Antoni Bonet Castellana (Barcelona, 1913-1989) es sin duda uno de los nombres más fascinantes de la arquitectura de nuestro país. Como tantos otros artistas y autores hicieron durante gran parte del siglo XX, este constructor desarrolló buena parte de su trayectoria profesional fuera de Cataluña y del Estado. Con solo 24 años y después de aprender el oficio de la mano de Josep Lluís Sert, Bonet decidió marcharse a París en 1937 para trabajar en el taller de Le Corbusier. Allí pudo participar en la Exposición Internacional que acogió la capital francesa ese mismo año, coincidiendo con Pablo Picasso, Salvador Dalí, Joan Miró y otras personalidades del momento, empapándose de un movimiento artístico que también marcaría posteriormente su obra.
El estallido de la Segunda Guerra Mundial y la ocupación nazi llevaron a Bonet a Argentina, donde tenía otros amigos del sector. Acabaría pasando media vida en el Río de la Plata, cerca de Uruguay, y no volvería a visitar su Barcelona natal hasta 1949, cuando acudiría a la capital catalana para reunirse con unos clientes que pertenecían a una de las grandes familias industriales del país y que tenían un encargo muy especial. Este encuentro con el matrimonio formado por Ricardo Gomis e Inés Bertrand sería la génesis de lo que acabaría convirtiéndose en la Casa Gomis, una joya racionalista protegida como Bien Cultural de Interés Nacional (BCIN) que el Estado ha comprado esta semana por 7,2 millones de euros con el objetivo de convertirla en un centro cultural.
Con la adquisición de la obra magna de Bonet no solo se dibuja un nuevo escenario que parece complicar el proyecto polémico de ampliación del aeropuerto, que destruiría prácticamente la totalidad del paraje natural de la Ricarda y aislaría por completo el edificio, sino que se completa el ascenso al Olimpo arquitectónico de su artífice, una posición de privilegio que durante muchos años se le negó y que, gracias al trabajo minucioso de la familia propietaria y la intervención crucial de dos arquitectos maravillados por su obra, ahora ya es una realidad.

Una personalidad propia que quedó a la sombra
Uno de los arquitectos que ha tenido este papel clave para el descubrimiento mediático de la Casa Gomis y de su autor es Jordi Roig. Junto con su homólogo Fernando Álvarez, entraron en contacto con la obra de Bonet en los noventa a través de un estudio en profundidad de esta joya que culminó en un libro monográfico y una exposición. Este fue el punto de partida a través del cual se tejió una gran relación con los hijos del matrimonio que encargó la construcción del edificio, que tiempo más tarde les encomendarían la primera gran reforma del recinto, una actuación que costó cerca de un millón de euros y que permitió empezar a abrirlo al público. «Este esfuerzo titánico quería proyectar la casa hacia el futuro para situarla donde se merecía y conseguir que alguna administración la adquiriese para preservarla», recuerda Roig en declaraciones al TOT Barcelona.

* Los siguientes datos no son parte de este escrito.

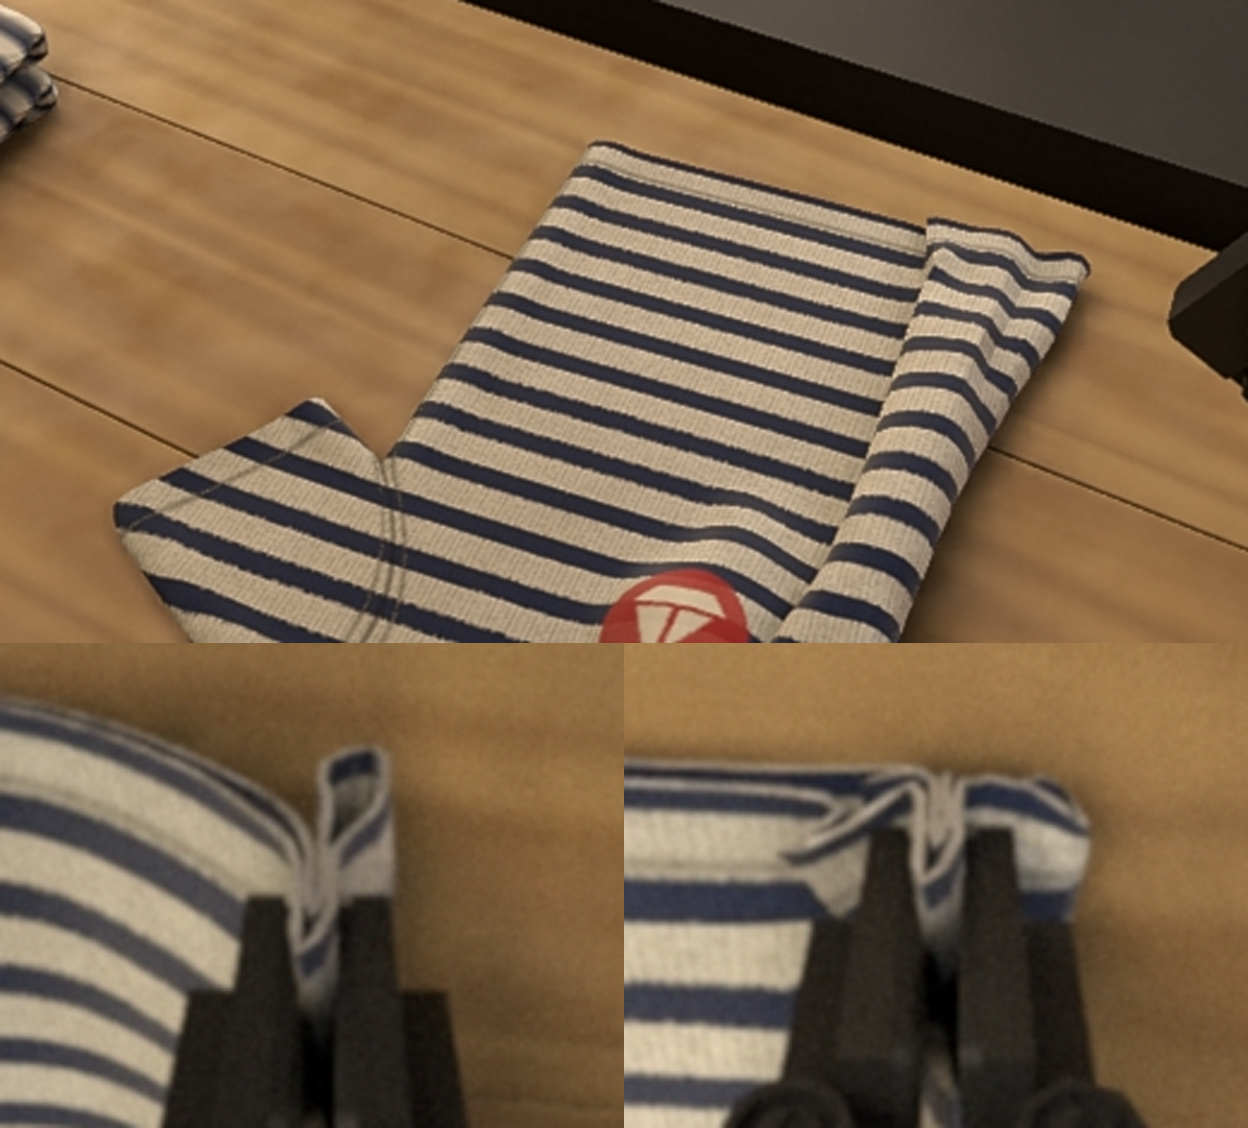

El tiempo ha dado la razón a los descendientes y ha permitido poner en valor la importancia tanto de la finca como del arquitecto, a quien el exilio privó del reconocimiento que poco a poco y de manera póstuma ha logrado adquirir. «Tanto Bonet como su obra son especialmente estimadas por las generaciones contemporáneas como parte de la arquitectura de la República y la posguerra. La poca complicidad del autor con los grupúsculos que se formaron a partir de la democracia lo relegó a un papel algo secundario como aprendiz de Le Corbusier o Sert cuando realmente su obra era de una riqueza impresionante y tenía una potencia y personalidad propias», remarca Roig, que celebra que en los últimos años la Casa Gomis haya dado un «salto de categoría» hasta situarse al nivel de obras como el Palau Güell o la Casa Batlló.

El arquitecto considera que, con la compra del recinto, el Estado ha hecho una apuesta “valiente”, ya que se trata de una obra bastante contemporánea, con poco más de seis décadas de vida, y ha querido reconocer tanto a Bonet como su forma de entender la arquitectura, con una mirada muy a la americana, más global y cosmopolita y sin prejuicios. «Fue capaz de hacer una síntesis perfecta entre una iconografía mediterránea como la bóveda catalana y la perspectiva y comprensión de las dimensiones más americana. Bonet pivotaba entre estos dos pilares, por eso es relevante», insiste Roig, que confía en que la adquisición sirva para preservar en buenas condiciones tanto el edificio como su entorno natural.